This is an appeal to my fellow musicians, audio engineers and more broadly any media professionals who rely heavily on the use of a computer and peripheral devices for their work. Recently I posted a video from the Right to Repair Movement (Stand Up For Your Right to Repair — The Repair Association). They are an organization dedicated to not only informing people about how to repair their electronic devices but pushing for legislation that prevents manufacturers from creating roadblocks to user repair. The primary driving force behind this movement is to promote sustainability and reduce the number of electronic devices that fill our landfills today.

Recently I made the switch to a PC system for my home studio from a Late 2012 Mac Mini. Mac has traditionally been the “creative person’s computer.” There are a variety of reasons for this and they have primarily been the stability of use of programs for audio/video editing and mixing. It was only recently that I felt comfortable making the switch due to the relative “leveling” of stability between the two platforms. I also felt comfortable because of my nearly 3 years of working in the audio technical support field and even then I was still in contact with my former colleagues to get things up and running. There is nothing that really makes Windows better than Mac, in fact I’ve had to work out quite a few quirks and growing pains, but one of the primary reasons I made the switch was “modability” and traditionally that line is drawn between Mac and PC. Basically, with a self built PC I have the option to replace failed components or upgrade them as software requirements dictate as opposed to buying a completely new computer. Even my 2012 Mac Mini had some measure of user repair-ability.

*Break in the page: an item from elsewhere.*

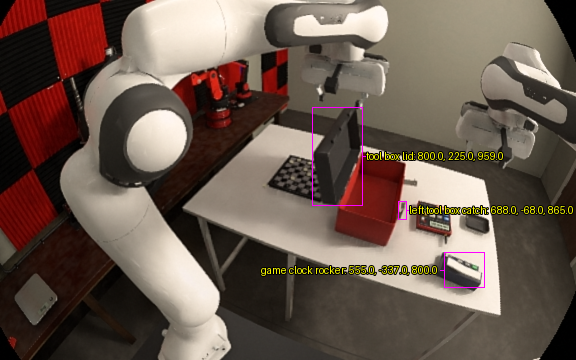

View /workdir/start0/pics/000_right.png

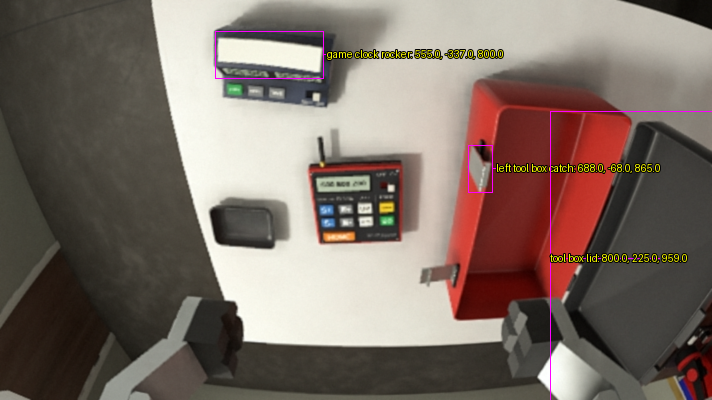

I was able to upgrade my RAM myself and repairs on my 2011 Macbook Pro such as hard drive replacement, RAM upgrade and battery replacement were relatively simple and straightforward. Subsequent generations of these models have made that harder and have driven repairs to go through Apple, who often push the purchase of a brand new machine.

Another thing that makes Apple the primary choice, at least for audio users, is that until recently, Thunderbolt (the hardware interface providing the fastest data transfer speeds) was only available and supported through Apple (although Intel insists that they own the full rights to Thunderbolt). I made the switch as Universal Audio had released thunderbolt compatible drivers for Windows about 6 months previous (albeit for a specific support list of motherboards and laptops). Universal Audio is fairly unique in this regard. Many other interface manufacturers have either not developed Windows Thunderbolt drivers for their interfaces or have created dual Thunderbolt/USB2 interfaces with the USB2 I/O being dedicated for PC (a much slower data transfer speed). This would all be fine if Apple were both more affordable and more mod-able, however their current trend has been towards smaller and more portable devices. While not an ignoble goal, I don’t believe that portability and convenience should take priority over sustainability and environmental concerns.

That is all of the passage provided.